| Source: Restamax Oyj
Restamax Plc

STOCK EXCHANGE RELEASE 29 July 2014, 17:00

Decisions made at the Restamax Plc Extraordinary General Meeting

Restamax Plc's Extraordinary General Meeting was held today, 29 July 2014, in
Tampere. The General Meeting confirmed and approved the Board of Directors'
proposals regarding the change of the company's Articles of Association and the
purchase of a major part of Staff Invest Group's labour hire service operations
and certain of its subsidiaries that provide labour hire services.

Attorney-at-Law Heli Piksilä-Rantanen acted as the chair for the General Meeting
and LL.M. Hannu Selin as the secretary.


Change in the company's Articles of Association

The General Meeting approved the change of the company's Articles of Association
by adding labour hire services to Article 2 - Line of business in the following

Article 2 - Line of business

The company is engaged in restaurant operations as well as in planning and
consultancy activities related to the restaurant industry. The company also
engages is labour recruitment, hire, outsourcing and mediation services. The
company may own and control shares in companies engaged in the above-mentioned
lines of business and provide management and other administrative services to
them. The company may grant loans, guarantees and securities to the companies it
owns wholly or partly and see to the supervision of these companies. The company
may own shares and real estate and engage in securities trading and other
investment activities.

Corporate Acquisition

The General Meeting confirmed and approved the Board of Directors' proposal
regarding the purchase ('Corporate Acquisition') and transfer of ownership to
Restamax Plc or one of its subsidiaries of the labour hire services of Staff
Invest Group and certain of the group's subsidiaries engaging in labour hire
services ('Decision').

The General Meeting authorised the Board of Directors to begin implementation of
all required and acceptable measures related to the Corporate Acquisition,
including any modifications, deviations, corrections and changes the Board of
Directors consider necessary or desirable (provided that none of the said
modifications, deviations, corrections or changes essentially change the primary
content of the Corporate Acquisition).

The transfer of ownership of the object of acquisition is estimated to take
place on 1 August 2014, on which date approximately MEUR 7.0 of the Purchase
Price is to be paid in cash. The difference between the current assets and the
borrowed funds of the companies included in the acquisition will be paid to the
vendor by 31 December 2014. The remaining part of the purchase price, MEUR 0.7,
will be paid according to a separate payment plan by 31 August 2016.
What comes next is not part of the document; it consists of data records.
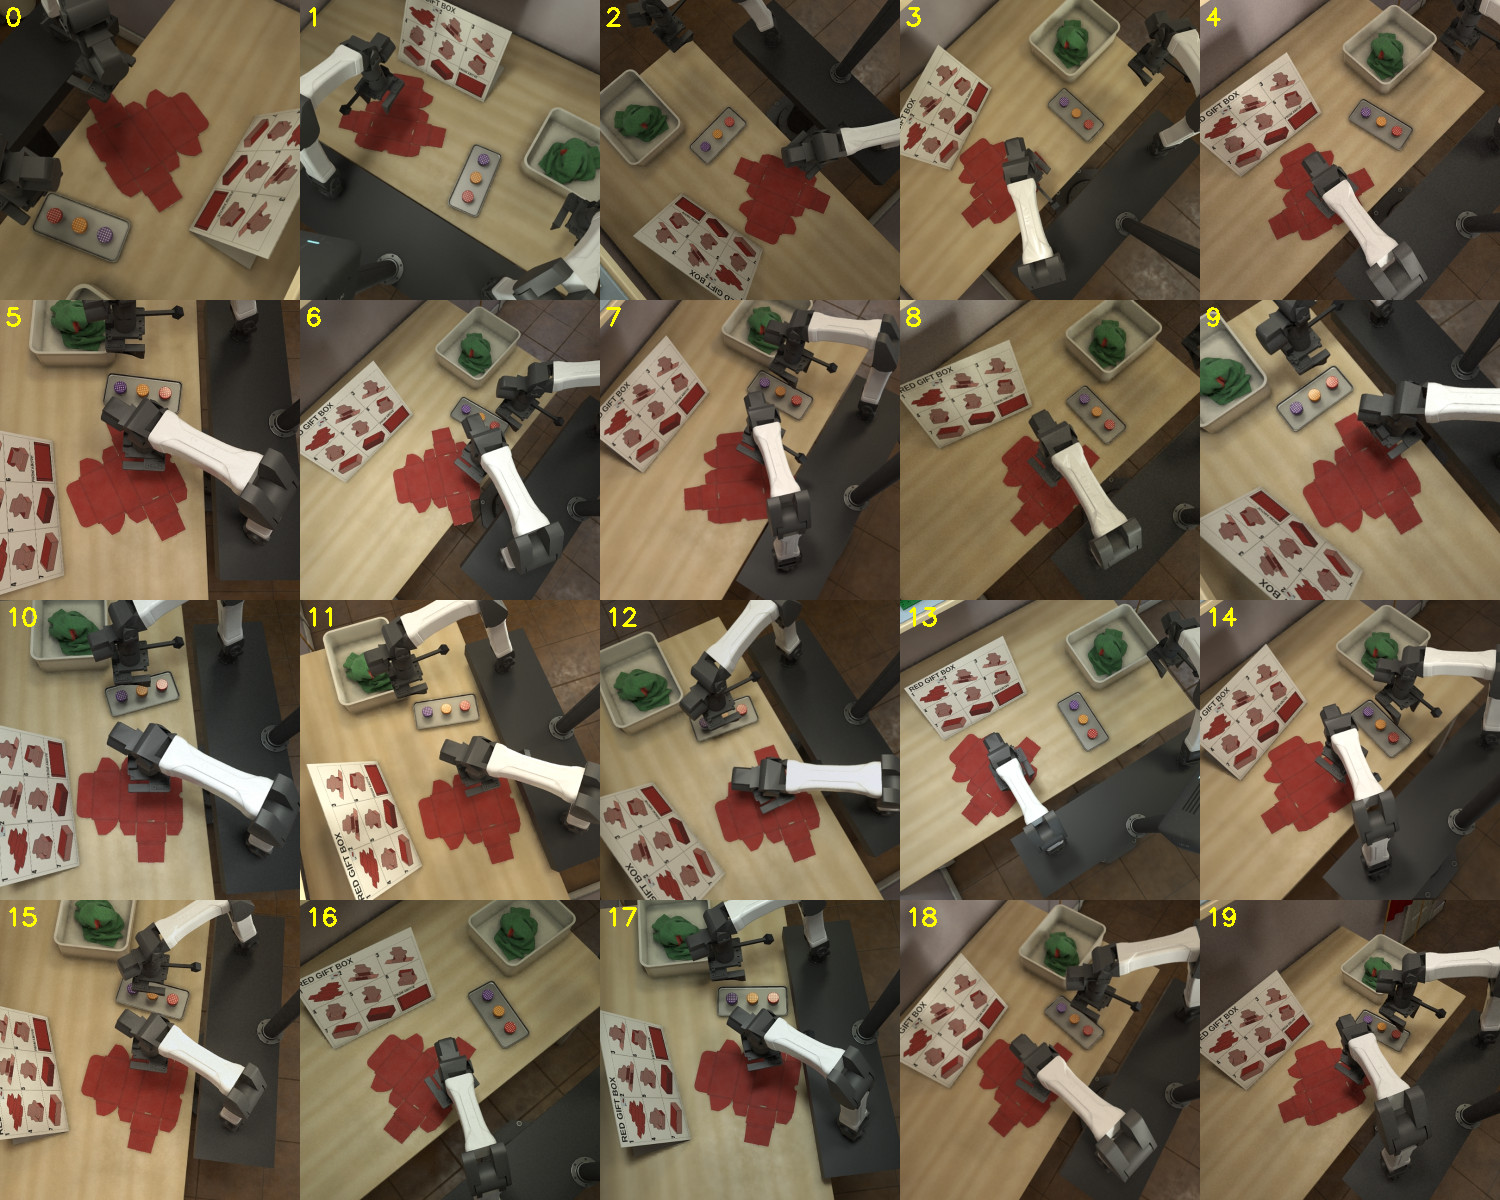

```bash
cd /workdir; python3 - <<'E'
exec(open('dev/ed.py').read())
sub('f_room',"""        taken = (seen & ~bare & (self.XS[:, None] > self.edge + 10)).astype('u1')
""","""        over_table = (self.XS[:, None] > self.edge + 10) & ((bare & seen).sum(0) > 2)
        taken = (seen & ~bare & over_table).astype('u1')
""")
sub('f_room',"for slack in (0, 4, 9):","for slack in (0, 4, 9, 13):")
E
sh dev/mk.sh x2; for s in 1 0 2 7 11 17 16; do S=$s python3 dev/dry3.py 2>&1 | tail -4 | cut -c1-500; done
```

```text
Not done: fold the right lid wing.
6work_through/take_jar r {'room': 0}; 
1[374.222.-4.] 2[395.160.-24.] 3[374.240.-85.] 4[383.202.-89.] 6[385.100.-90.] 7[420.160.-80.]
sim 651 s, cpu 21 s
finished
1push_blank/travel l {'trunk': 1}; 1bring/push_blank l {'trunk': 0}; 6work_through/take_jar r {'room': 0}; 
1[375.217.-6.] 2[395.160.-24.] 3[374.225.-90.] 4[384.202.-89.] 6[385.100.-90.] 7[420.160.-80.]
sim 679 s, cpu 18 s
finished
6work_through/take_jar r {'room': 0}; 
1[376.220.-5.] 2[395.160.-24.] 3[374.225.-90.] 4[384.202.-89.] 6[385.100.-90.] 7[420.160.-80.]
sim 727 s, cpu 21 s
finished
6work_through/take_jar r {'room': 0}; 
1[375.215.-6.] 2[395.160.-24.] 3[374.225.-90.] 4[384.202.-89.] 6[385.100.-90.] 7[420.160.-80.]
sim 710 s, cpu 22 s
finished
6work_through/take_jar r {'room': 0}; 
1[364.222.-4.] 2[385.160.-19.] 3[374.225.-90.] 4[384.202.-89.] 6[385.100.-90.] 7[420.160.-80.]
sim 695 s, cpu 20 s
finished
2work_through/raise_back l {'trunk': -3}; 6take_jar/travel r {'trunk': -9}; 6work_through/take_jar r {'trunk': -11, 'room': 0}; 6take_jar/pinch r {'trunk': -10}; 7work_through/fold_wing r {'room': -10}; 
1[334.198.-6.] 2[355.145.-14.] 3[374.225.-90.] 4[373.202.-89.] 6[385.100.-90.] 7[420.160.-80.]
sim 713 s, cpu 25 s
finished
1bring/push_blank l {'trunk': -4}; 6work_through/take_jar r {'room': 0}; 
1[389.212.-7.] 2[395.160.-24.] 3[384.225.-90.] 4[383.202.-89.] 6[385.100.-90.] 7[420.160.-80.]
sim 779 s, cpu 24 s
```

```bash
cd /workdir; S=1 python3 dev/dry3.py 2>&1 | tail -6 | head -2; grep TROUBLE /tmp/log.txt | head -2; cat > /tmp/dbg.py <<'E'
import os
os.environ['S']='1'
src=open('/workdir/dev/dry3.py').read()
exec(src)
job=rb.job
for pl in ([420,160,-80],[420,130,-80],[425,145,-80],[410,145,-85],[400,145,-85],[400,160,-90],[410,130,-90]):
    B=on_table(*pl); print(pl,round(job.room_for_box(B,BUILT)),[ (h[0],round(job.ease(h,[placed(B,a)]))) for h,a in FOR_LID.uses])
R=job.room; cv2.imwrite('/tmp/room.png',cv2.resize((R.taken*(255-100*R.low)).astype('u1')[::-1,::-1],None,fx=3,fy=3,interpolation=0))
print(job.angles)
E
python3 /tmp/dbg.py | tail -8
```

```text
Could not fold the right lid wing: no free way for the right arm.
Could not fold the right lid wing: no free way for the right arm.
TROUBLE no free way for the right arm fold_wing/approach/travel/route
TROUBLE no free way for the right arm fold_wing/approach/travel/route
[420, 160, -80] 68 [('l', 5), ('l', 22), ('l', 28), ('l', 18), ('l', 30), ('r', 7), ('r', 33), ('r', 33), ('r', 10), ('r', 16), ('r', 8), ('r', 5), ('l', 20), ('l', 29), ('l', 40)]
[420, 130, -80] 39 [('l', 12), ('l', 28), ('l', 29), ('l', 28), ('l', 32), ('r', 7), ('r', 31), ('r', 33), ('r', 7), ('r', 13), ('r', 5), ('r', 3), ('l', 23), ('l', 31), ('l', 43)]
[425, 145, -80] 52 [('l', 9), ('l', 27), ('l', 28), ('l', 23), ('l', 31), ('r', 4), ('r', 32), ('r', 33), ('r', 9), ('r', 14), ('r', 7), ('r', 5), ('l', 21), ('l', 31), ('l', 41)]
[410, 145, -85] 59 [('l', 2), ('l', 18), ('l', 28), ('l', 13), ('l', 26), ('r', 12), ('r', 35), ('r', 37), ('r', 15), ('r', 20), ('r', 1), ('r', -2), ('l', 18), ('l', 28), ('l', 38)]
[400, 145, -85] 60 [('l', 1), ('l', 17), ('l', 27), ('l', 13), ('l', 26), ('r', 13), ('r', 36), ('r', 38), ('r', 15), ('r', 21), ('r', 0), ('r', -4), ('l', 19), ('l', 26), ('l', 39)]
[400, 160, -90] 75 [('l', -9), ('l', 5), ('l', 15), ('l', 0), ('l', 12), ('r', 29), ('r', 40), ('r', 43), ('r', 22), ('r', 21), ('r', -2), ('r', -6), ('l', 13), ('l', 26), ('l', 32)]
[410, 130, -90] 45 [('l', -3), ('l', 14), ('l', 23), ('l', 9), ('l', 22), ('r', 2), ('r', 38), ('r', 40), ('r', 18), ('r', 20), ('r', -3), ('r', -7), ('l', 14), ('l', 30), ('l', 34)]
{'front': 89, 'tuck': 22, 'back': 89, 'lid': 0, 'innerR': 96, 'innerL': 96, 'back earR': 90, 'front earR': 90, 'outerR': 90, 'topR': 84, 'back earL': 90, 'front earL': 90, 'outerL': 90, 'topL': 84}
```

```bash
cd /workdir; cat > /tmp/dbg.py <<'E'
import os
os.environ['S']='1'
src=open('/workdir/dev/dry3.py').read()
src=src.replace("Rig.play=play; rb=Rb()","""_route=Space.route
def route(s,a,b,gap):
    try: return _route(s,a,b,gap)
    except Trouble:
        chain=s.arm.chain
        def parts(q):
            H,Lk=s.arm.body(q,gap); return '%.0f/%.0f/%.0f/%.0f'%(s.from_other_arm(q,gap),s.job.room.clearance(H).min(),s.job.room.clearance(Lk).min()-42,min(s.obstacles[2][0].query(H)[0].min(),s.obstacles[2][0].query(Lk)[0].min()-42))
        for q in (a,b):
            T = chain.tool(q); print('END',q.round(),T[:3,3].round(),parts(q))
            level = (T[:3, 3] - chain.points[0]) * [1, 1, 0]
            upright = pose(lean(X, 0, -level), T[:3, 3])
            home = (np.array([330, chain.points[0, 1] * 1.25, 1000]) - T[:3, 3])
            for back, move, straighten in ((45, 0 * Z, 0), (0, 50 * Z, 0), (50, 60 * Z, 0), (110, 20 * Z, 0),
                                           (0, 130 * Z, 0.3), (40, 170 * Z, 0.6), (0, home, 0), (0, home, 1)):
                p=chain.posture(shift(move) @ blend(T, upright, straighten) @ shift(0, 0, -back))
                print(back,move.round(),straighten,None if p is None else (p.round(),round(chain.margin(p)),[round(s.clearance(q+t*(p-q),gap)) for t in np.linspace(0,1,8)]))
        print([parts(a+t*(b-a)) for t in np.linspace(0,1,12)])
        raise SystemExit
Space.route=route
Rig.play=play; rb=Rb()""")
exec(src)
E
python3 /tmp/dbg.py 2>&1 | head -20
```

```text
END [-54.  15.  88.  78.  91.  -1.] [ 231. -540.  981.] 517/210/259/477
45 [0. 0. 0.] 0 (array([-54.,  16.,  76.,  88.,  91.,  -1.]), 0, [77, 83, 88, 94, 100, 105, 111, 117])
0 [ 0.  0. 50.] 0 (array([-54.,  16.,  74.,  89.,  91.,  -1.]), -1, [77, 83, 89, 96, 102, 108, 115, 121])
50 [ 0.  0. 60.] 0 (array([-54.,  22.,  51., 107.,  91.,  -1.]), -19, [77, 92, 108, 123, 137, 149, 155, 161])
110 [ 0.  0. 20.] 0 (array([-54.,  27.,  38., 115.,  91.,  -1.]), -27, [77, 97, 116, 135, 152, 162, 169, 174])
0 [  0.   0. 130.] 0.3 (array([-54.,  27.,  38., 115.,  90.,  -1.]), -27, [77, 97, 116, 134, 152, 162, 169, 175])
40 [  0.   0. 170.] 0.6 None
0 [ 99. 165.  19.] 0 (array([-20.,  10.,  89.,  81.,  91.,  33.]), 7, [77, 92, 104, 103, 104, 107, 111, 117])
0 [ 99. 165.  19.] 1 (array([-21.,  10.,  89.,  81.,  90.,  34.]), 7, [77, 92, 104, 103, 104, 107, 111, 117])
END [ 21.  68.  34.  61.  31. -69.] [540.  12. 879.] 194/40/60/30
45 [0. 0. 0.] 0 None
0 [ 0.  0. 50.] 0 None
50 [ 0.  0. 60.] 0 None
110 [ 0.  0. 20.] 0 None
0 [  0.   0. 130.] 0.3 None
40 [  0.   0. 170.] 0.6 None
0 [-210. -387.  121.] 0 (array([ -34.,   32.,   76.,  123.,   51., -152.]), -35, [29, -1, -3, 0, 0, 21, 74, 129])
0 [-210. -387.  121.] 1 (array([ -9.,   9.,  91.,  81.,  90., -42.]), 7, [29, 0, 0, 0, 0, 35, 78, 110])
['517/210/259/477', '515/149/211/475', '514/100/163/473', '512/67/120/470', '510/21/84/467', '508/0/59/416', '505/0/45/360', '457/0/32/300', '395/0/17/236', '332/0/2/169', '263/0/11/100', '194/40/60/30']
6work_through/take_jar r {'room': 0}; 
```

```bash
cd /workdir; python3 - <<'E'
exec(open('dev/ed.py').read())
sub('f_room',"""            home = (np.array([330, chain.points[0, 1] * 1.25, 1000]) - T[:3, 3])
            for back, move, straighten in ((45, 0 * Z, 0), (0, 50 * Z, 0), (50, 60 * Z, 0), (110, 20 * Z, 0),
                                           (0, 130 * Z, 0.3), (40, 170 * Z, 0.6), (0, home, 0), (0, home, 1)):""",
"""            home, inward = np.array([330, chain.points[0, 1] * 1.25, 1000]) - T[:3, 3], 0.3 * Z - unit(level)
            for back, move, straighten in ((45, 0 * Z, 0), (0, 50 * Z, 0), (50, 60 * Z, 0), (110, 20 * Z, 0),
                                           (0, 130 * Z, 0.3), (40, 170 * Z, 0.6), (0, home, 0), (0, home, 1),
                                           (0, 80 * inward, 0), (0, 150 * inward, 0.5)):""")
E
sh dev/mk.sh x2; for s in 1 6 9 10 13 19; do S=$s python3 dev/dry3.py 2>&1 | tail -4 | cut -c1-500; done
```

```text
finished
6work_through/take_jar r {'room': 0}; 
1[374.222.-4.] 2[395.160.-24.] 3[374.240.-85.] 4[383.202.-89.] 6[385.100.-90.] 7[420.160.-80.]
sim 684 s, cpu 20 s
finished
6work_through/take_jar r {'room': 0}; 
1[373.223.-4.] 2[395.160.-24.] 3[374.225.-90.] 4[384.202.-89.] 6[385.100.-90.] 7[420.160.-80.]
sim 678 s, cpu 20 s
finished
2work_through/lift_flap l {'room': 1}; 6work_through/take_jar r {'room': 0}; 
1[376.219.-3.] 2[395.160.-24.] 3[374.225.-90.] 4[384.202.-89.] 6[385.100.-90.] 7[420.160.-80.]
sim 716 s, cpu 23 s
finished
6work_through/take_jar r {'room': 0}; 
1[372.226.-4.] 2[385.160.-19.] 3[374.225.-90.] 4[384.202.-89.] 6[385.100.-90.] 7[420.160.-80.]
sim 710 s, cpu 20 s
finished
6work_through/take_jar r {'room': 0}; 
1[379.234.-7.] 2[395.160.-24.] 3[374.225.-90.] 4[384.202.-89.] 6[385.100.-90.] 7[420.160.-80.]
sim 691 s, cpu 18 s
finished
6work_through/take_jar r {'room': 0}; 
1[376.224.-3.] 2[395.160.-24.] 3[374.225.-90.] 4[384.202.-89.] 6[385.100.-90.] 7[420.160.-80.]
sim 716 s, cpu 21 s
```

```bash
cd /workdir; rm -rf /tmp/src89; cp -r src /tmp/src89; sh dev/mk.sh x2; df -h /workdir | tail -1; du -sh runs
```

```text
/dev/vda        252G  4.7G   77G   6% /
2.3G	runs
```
Minutes of the General Meeting

The minutes of the General Meeting are available to the shareholders at the
Restamax Plc head office and on the company's website at by the latest
on 12 August 2014.

Additional information:

CEO Markku Virtanen, Restamax Plc, tel. +358 400 836 477
CFO Jarno Suominen, Restamax Plc, tel. +358 40 721 5655


Major media

Restamax Plc is a Finnish restaurant business group established in 1996. The
company has continued to grow steadily throughout its history. The Group
companies comprise approximately 80 restaurants, cafés, pubs and nightclubs all
over Finland. Well-known restaurant concepts of the group include, among others,
Ristorante Bella Roma, Gringos Locos, Viihdemaailma Ilona, Daddy's Diner and
Stefan's Steakhouse. Wayne's Coffee is also a part of the company's portfolio.
Restamax plc employs approximately 900 people, proforma turnover in 2013 was
approximately MEUR 87.0 and EBITDA about MEUR 13.3.